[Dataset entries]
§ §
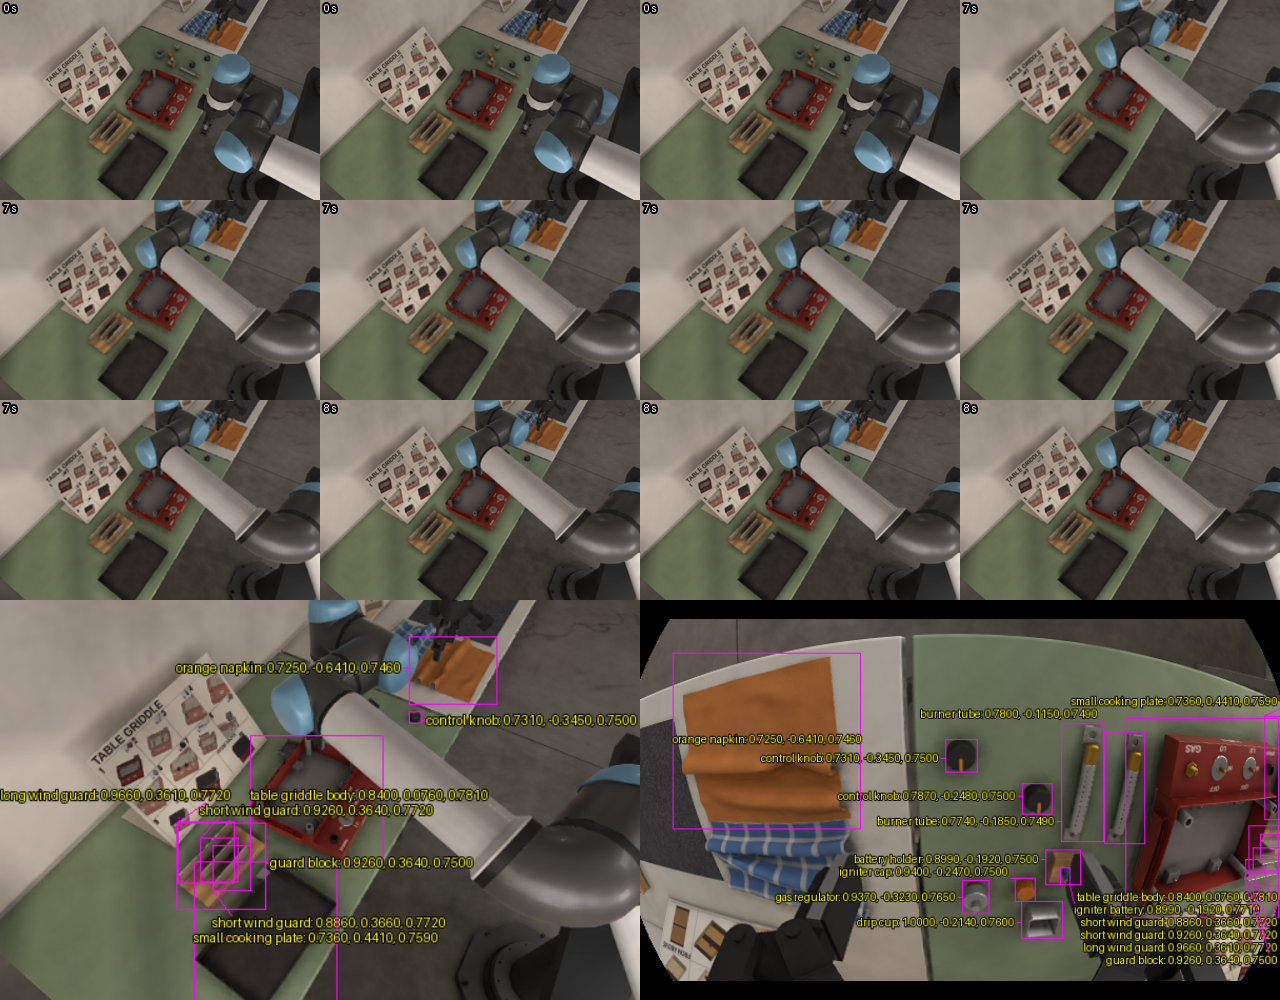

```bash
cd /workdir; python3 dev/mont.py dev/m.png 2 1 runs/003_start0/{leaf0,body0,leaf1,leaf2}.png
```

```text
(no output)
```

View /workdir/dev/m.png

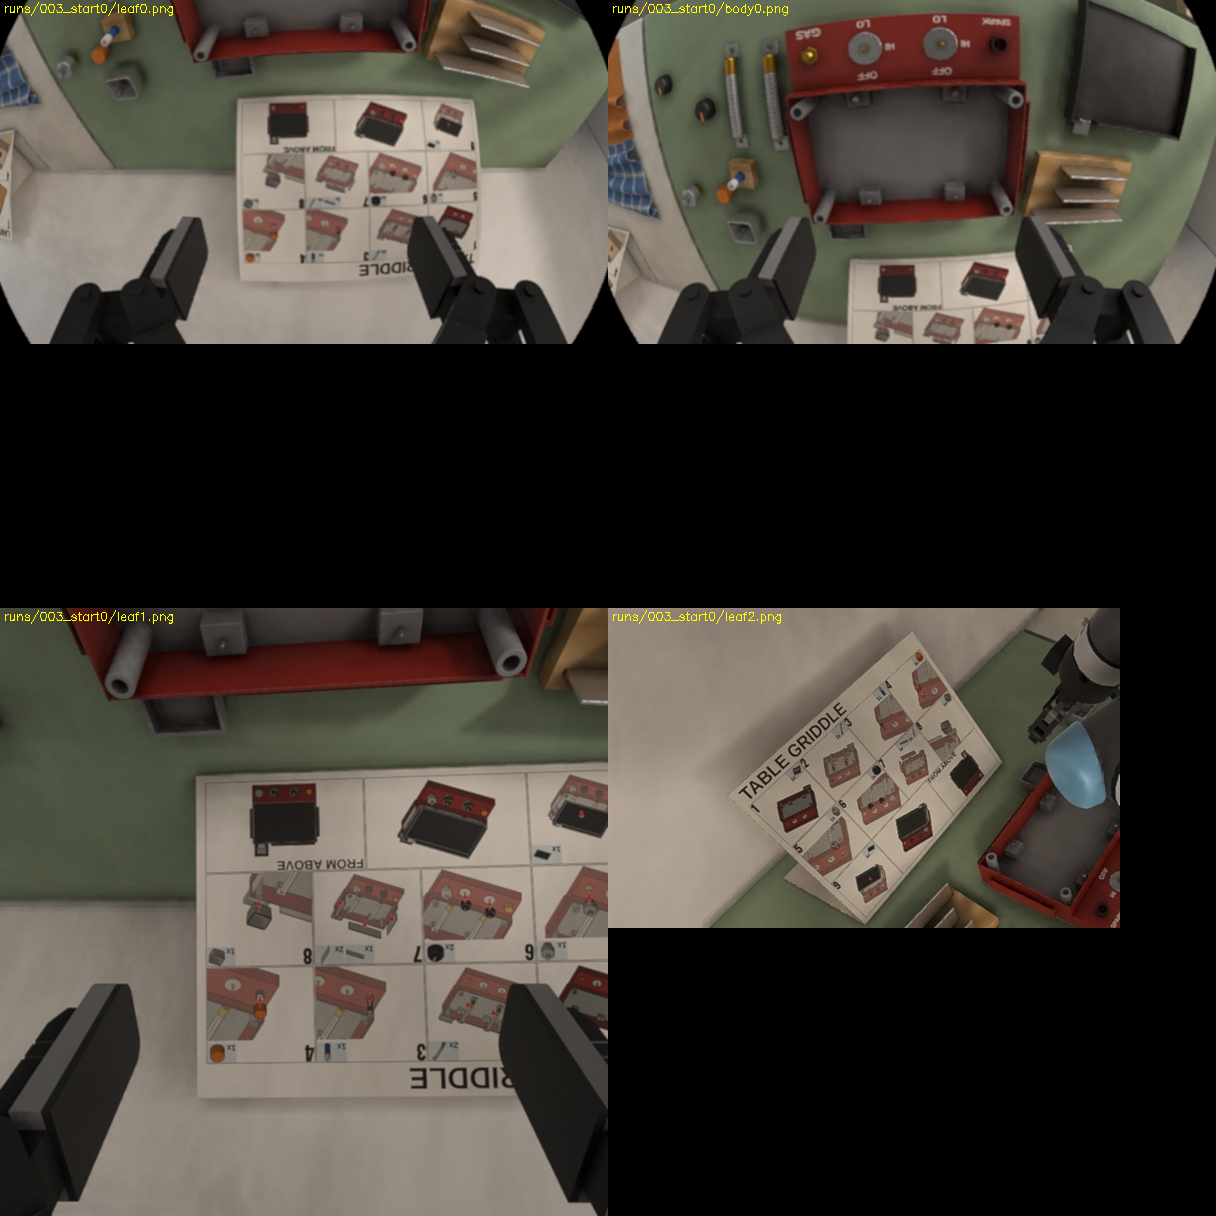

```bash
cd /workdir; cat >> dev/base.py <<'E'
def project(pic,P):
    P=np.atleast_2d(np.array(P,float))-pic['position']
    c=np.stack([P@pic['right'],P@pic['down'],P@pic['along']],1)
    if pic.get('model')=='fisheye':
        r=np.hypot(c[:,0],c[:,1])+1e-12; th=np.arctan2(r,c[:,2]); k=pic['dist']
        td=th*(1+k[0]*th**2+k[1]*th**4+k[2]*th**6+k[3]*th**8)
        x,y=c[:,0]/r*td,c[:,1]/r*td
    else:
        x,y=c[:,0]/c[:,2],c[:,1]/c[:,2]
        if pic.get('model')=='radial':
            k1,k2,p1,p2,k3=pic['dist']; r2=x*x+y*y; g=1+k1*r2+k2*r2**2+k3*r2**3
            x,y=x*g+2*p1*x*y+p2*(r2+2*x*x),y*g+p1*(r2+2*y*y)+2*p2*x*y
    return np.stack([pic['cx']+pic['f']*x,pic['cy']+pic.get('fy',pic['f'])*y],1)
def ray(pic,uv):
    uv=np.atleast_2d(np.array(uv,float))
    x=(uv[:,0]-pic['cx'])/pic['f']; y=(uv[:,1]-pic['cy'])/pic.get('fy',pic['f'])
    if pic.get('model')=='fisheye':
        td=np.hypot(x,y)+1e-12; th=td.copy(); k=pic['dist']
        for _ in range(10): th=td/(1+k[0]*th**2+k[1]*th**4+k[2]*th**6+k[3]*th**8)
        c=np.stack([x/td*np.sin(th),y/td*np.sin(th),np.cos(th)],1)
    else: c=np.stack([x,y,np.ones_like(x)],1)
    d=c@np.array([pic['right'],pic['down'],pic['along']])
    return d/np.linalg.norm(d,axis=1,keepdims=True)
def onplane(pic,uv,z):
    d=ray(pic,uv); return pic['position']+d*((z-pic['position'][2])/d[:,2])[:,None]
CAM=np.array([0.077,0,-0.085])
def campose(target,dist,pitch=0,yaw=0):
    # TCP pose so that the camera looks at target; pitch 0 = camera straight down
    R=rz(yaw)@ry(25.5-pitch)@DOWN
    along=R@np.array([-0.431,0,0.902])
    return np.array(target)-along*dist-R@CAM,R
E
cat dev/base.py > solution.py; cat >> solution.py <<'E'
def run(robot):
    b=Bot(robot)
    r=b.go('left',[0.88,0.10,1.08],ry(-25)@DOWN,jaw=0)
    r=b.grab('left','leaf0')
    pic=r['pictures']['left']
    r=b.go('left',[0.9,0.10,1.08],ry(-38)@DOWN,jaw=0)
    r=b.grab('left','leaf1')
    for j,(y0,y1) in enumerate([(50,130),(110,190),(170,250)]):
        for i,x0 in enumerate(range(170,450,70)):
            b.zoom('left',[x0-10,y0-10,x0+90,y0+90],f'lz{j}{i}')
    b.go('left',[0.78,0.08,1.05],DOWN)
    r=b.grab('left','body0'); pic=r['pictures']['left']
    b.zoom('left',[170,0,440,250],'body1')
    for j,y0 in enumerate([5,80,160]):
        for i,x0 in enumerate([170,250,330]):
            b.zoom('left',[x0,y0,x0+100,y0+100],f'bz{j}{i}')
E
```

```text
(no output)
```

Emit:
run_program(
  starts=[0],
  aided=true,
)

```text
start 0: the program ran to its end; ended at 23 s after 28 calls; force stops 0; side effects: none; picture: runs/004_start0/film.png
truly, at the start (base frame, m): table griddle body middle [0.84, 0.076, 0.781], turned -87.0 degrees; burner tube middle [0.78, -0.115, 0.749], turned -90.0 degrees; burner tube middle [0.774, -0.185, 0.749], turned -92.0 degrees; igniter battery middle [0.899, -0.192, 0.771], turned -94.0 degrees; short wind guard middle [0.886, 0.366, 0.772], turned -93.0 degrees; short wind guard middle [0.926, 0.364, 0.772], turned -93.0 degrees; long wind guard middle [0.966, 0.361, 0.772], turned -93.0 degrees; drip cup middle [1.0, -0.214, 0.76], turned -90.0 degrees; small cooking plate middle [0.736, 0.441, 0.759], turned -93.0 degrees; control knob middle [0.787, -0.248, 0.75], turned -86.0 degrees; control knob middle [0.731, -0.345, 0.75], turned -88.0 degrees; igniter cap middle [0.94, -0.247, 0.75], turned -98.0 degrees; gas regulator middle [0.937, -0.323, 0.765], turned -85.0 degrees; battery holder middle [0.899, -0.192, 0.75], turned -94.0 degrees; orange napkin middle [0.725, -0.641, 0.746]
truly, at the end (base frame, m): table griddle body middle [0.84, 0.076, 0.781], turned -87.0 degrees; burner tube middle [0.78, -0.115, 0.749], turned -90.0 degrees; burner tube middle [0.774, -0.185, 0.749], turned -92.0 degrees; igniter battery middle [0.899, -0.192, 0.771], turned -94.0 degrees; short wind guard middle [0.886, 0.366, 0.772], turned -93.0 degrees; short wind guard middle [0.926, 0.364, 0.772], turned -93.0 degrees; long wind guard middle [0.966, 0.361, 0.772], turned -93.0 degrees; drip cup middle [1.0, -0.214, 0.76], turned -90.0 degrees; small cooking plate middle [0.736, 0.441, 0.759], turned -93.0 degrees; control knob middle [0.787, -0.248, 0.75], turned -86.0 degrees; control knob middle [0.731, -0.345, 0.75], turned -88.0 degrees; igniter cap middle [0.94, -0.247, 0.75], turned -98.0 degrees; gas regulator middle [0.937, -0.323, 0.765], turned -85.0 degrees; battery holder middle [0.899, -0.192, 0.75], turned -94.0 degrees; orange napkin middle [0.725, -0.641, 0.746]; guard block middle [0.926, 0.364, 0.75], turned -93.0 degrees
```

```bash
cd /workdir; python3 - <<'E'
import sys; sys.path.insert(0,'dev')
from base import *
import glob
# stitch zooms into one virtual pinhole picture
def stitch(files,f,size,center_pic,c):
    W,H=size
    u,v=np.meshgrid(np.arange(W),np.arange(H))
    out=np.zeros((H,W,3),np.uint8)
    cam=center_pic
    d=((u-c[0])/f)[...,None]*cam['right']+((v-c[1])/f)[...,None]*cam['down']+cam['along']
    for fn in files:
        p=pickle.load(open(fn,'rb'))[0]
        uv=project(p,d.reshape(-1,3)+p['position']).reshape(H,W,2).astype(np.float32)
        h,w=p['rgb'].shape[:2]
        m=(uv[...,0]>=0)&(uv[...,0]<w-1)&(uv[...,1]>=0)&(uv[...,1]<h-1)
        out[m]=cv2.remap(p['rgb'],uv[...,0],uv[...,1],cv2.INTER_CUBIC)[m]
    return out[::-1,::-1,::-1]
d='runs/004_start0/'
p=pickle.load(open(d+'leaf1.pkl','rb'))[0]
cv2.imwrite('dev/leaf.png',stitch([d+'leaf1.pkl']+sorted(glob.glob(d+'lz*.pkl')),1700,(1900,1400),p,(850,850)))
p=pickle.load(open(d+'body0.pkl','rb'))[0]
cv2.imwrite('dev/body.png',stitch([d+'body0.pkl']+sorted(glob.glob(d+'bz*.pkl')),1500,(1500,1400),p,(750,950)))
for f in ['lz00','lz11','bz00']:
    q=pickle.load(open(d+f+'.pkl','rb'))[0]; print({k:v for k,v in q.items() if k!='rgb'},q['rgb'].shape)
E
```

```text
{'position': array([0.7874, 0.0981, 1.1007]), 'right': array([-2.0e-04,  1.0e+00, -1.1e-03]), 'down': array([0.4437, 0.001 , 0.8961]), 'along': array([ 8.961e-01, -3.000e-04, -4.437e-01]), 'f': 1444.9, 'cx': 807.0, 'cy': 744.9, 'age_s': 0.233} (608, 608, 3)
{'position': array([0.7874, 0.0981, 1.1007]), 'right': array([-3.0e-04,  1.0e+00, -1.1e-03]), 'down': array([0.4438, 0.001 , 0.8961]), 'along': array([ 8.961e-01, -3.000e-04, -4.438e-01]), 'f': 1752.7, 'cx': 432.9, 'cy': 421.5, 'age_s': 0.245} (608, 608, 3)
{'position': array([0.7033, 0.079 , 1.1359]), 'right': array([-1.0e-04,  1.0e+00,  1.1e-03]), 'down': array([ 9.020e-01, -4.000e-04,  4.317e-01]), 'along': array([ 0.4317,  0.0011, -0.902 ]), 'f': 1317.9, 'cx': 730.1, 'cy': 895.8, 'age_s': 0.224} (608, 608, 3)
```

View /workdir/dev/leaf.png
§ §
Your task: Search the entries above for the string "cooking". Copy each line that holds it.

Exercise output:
truly, at the start (base frame, m): table griddle body middle [0.84, 0.076, 0.781], turned -87.0 degrees; burner tube middle [0.78, -0.115, 0.749], turned -90.0 degrees; burner tube middle [0.774, -0.185, 0.749], turned -92.0 degrees; igniter battery middle [0.899, -0.192, 0.771], turned -94.0 degrees; short wind guard middle [0.886, 0.366, 0.772], turned -93.0 degrees; short wind guard middle [0.926, 0.364, 0.772], turned -93.0 degrees; long wind guard middle [0.966, 0.361, 0.772], turned -93.0 degrees; drip cup middle [1.0, -0.214, 0.76], turned -90.0 degrees; small cooking plate middle [0.736, 0.441, 0.759], turned -93.0 degrees; control knob middle [0.787, -0.248, 0.75], turned -86.0 degrees; control knob middle [0.731, -0.345, 0.75], turned -88.0 degrees; igniter cap middle [0.94, -0.247, 0.75], turned -98.0 degrees; gas regulator middle [0.937, -0.323, 0.765], turned -85.0 degrees; battery holder middle [0.899, -0.192, 0.75], turned -94.0 degrees; orange napkin middle [0.725, -0.641, 0.746]
truly, at the end (base frame, m): table griddle body middle [0.84, 0.076, 0.781], turned -87.0 degrees; burner tube middle [0.78, -0.115, 0.749], turned -90.0 degrees; burner tube middle [0.774, -0.185, 0.749], turned -92.0 degrees; igniter battery middle [0.899, -0.192, 0.771], turned -94.0 degrees; short wind guard middle [0.886, 0.366, 0.772], turned -93.0 degrees; short wind guard middle [0.926, 0.364, 0.772], turned -93.0 degrees; long wind guard middle [0.966, 0.361, 0.772], turned -93.0 degrees; drip cup middle [1.0, -0.214, 0.76], turned -90.0 degrees; small cooking plate middle [0.736, 0.441, 0.759], turned -93.0 degrees; control knob middle [0.787, -0.248, 0.75], turned -86.0 degrees; control knob middle [0.731, -0.345, 0.75], turned -88.0 degrees; igniter cap middle [0.94, -0.247, 0.75], turned -98.0 degrees; gas regulator middle [0.937, -0.323, 0.765], turned -85.0 degrees; battery holder middle [0.899, -0.192, 0.75], turned -94.0 degrees; orange napkin middle [0.725, -0.641, 0.746]; guard block middle [0.926, 0.364, 0.75], turned -93.0 degrees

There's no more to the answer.